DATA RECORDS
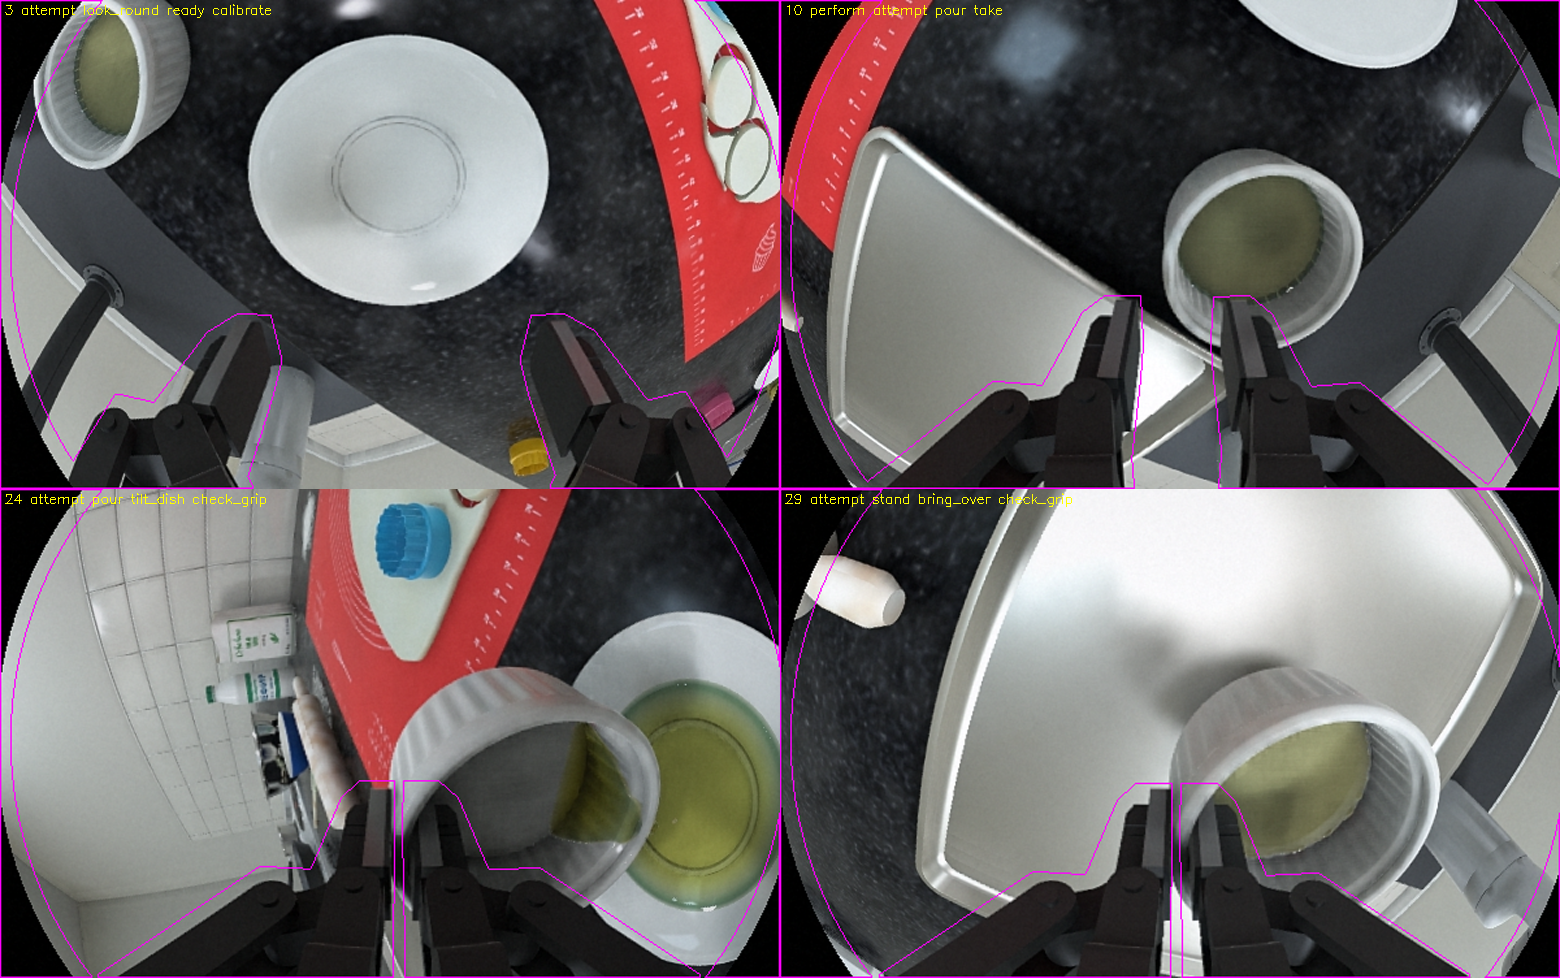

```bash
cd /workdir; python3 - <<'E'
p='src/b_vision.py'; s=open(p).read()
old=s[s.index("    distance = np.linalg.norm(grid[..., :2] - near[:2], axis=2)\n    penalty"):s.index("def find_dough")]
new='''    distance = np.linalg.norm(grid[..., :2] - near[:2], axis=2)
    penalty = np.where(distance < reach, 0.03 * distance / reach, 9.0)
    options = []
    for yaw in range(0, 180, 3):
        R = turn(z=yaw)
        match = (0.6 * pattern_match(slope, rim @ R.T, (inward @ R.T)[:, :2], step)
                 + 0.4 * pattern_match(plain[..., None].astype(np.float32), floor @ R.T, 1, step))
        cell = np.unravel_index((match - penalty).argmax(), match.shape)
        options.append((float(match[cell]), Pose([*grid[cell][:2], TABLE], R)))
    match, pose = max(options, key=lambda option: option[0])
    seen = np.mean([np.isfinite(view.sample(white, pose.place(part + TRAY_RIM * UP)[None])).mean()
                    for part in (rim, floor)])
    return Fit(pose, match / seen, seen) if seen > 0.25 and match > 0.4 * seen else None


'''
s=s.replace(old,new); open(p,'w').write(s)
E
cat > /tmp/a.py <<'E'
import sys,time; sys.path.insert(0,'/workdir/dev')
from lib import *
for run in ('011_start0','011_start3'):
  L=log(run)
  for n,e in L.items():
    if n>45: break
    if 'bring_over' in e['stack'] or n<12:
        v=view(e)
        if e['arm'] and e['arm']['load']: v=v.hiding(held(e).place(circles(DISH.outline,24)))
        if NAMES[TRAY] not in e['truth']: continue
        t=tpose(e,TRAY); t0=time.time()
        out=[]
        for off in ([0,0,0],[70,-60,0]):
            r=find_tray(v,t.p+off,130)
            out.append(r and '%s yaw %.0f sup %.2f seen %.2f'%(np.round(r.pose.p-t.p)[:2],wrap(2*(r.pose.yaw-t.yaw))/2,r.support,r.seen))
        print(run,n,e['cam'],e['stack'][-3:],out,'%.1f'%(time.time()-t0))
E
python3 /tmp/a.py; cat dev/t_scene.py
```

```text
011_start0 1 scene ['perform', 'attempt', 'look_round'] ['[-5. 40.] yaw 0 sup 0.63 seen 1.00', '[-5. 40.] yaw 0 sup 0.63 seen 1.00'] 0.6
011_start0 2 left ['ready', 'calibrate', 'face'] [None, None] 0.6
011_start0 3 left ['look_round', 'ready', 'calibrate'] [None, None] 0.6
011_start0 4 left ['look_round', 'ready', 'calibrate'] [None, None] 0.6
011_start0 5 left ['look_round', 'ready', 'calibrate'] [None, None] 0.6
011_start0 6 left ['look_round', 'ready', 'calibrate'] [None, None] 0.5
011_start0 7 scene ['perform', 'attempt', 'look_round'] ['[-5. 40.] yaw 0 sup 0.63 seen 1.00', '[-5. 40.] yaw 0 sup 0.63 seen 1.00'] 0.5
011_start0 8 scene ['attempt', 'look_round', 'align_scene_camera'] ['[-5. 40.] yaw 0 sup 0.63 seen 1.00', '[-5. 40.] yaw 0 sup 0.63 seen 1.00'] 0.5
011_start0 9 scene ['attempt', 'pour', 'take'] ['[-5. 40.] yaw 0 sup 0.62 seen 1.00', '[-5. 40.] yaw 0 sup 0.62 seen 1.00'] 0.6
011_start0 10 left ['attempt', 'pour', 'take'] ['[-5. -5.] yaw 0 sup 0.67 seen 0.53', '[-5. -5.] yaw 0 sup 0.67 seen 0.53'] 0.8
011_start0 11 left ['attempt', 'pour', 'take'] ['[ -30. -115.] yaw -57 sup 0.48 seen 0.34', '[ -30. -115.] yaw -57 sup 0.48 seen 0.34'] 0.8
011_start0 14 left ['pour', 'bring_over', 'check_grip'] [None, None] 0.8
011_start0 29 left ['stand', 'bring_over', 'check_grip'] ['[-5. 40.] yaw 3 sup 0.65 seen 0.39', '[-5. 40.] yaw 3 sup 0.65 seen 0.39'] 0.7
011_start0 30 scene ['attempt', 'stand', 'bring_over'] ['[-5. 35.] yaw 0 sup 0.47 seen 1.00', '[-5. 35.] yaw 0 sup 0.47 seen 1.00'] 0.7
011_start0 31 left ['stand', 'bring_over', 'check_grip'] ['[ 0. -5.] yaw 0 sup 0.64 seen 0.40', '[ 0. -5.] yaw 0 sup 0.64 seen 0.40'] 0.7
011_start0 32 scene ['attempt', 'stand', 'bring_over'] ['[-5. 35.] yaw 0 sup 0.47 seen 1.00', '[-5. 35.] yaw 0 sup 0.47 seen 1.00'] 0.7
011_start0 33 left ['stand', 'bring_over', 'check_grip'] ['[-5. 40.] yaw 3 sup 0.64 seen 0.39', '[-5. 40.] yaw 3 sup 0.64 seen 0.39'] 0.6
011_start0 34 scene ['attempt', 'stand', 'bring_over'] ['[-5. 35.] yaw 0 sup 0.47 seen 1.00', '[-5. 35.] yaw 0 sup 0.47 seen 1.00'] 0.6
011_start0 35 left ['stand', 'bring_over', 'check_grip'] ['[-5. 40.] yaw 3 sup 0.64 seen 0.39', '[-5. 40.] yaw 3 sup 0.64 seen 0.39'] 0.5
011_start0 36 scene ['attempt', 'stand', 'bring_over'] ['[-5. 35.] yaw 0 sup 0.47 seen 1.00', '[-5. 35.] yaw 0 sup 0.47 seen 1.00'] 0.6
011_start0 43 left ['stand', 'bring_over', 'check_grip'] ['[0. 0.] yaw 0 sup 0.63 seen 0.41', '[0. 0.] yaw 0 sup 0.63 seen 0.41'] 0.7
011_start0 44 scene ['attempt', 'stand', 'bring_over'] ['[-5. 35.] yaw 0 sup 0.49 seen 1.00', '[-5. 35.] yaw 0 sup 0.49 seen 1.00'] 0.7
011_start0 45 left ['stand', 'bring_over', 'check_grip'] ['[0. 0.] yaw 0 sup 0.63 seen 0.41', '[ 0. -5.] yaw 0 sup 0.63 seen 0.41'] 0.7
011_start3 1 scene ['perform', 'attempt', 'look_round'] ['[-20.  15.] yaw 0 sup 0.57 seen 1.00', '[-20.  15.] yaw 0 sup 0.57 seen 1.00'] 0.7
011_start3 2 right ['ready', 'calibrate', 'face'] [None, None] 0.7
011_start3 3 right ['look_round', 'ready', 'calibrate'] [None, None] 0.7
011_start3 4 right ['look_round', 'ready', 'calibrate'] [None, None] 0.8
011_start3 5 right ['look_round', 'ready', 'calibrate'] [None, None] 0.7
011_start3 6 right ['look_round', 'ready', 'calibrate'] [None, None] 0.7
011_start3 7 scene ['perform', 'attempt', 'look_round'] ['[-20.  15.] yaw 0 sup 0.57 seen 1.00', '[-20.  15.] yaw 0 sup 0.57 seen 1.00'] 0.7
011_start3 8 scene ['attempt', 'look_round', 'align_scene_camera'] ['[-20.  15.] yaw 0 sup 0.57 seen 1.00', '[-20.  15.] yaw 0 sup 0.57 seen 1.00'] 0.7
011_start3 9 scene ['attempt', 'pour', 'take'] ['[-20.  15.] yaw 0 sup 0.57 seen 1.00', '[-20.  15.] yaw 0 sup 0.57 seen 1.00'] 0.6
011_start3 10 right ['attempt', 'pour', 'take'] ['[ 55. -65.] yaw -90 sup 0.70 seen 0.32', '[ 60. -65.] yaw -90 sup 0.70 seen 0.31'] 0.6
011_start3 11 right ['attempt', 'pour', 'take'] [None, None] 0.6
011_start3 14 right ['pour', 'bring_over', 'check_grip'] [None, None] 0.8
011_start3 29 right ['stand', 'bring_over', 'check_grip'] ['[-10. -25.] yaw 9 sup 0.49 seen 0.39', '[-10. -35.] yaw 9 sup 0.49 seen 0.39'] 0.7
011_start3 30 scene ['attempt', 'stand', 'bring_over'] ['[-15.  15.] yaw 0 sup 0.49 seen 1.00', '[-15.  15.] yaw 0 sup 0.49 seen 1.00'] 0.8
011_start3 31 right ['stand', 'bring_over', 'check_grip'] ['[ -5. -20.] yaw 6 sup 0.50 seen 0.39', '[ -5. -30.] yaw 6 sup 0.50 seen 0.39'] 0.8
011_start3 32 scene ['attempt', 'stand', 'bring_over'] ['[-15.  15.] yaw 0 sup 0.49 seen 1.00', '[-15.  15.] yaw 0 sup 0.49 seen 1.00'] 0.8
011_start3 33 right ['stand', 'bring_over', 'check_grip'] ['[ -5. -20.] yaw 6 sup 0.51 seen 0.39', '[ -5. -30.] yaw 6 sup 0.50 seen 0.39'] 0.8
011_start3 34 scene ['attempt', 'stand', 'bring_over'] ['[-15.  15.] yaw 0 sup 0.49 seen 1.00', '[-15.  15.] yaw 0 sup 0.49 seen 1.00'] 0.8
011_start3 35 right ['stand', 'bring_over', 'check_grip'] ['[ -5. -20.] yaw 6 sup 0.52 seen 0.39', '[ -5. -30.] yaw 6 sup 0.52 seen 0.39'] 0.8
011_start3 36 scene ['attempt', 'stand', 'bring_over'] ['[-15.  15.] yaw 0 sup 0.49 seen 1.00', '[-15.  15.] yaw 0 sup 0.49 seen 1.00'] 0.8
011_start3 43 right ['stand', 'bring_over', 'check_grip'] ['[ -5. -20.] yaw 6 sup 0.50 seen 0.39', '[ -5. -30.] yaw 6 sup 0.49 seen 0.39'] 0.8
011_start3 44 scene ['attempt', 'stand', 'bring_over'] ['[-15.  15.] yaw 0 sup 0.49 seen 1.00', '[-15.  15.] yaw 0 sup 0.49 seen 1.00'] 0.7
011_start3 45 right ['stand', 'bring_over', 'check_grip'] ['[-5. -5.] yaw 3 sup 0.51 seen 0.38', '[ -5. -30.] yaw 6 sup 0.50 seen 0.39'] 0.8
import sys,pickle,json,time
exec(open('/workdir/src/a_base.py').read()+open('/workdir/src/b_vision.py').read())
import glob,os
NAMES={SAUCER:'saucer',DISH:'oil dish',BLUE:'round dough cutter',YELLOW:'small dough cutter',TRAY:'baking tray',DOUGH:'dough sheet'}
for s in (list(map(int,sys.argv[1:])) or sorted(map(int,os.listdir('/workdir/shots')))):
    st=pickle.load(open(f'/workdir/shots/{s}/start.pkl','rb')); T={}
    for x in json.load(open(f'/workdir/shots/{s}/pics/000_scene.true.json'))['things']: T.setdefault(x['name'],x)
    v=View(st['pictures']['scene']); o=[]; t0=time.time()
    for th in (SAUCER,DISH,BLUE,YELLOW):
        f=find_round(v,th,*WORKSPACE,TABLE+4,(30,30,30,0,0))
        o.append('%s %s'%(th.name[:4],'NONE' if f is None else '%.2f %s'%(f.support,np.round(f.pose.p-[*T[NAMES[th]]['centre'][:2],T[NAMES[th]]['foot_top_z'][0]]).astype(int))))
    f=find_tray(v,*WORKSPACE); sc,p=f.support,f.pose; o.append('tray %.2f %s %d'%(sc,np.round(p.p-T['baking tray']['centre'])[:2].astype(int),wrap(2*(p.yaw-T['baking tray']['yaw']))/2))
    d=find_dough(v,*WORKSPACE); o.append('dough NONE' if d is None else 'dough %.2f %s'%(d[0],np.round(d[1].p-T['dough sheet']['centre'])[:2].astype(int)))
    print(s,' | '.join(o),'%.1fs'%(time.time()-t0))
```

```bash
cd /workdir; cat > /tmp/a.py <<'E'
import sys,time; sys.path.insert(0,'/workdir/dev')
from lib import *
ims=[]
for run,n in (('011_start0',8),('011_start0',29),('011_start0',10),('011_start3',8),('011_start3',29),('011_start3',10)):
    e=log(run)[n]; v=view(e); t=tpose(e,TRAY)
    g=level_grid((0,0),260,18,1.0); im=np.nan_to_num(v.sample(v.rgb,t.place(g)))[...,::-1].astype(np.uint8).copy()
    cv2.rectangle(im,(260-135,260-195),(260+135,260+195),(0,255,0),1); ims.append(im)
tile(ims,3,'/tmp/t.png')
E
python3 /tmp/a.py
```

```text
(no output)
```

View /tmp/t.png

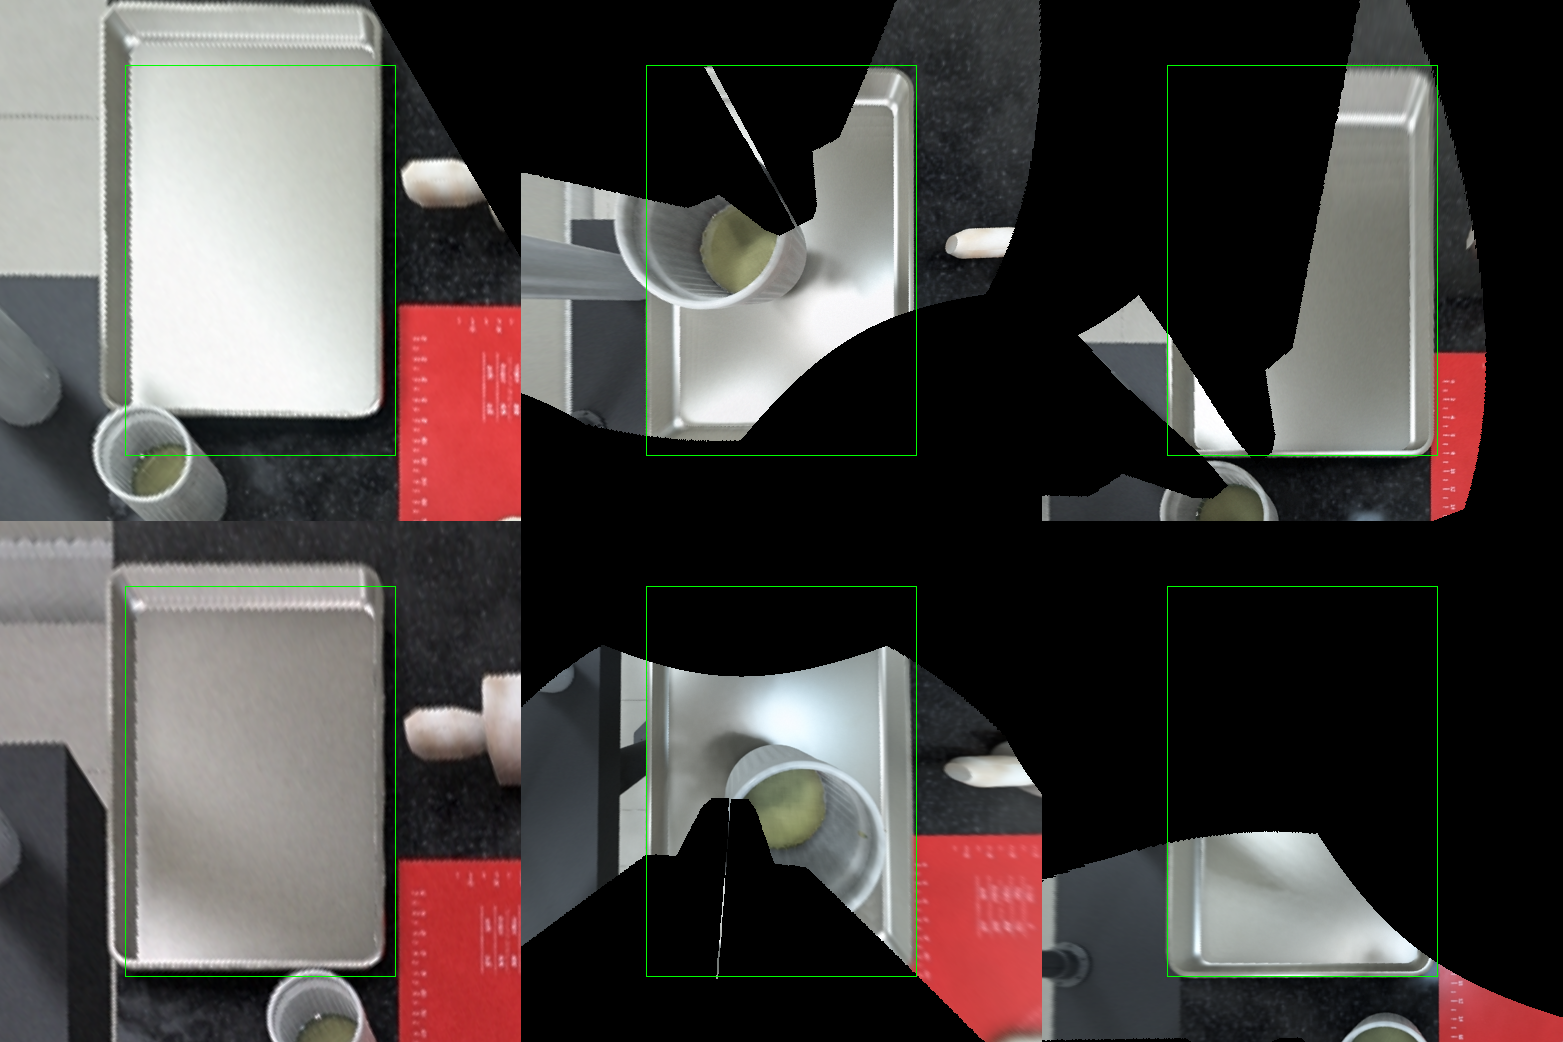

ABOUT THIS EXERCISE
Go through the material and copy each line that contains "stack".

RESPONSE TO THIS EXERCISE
    if 'bring_over' in e['stack'] or n<12:
        print(run,n,e['cam'],e['stack'][-3:],out,'%.1f'%(time.time()-t0))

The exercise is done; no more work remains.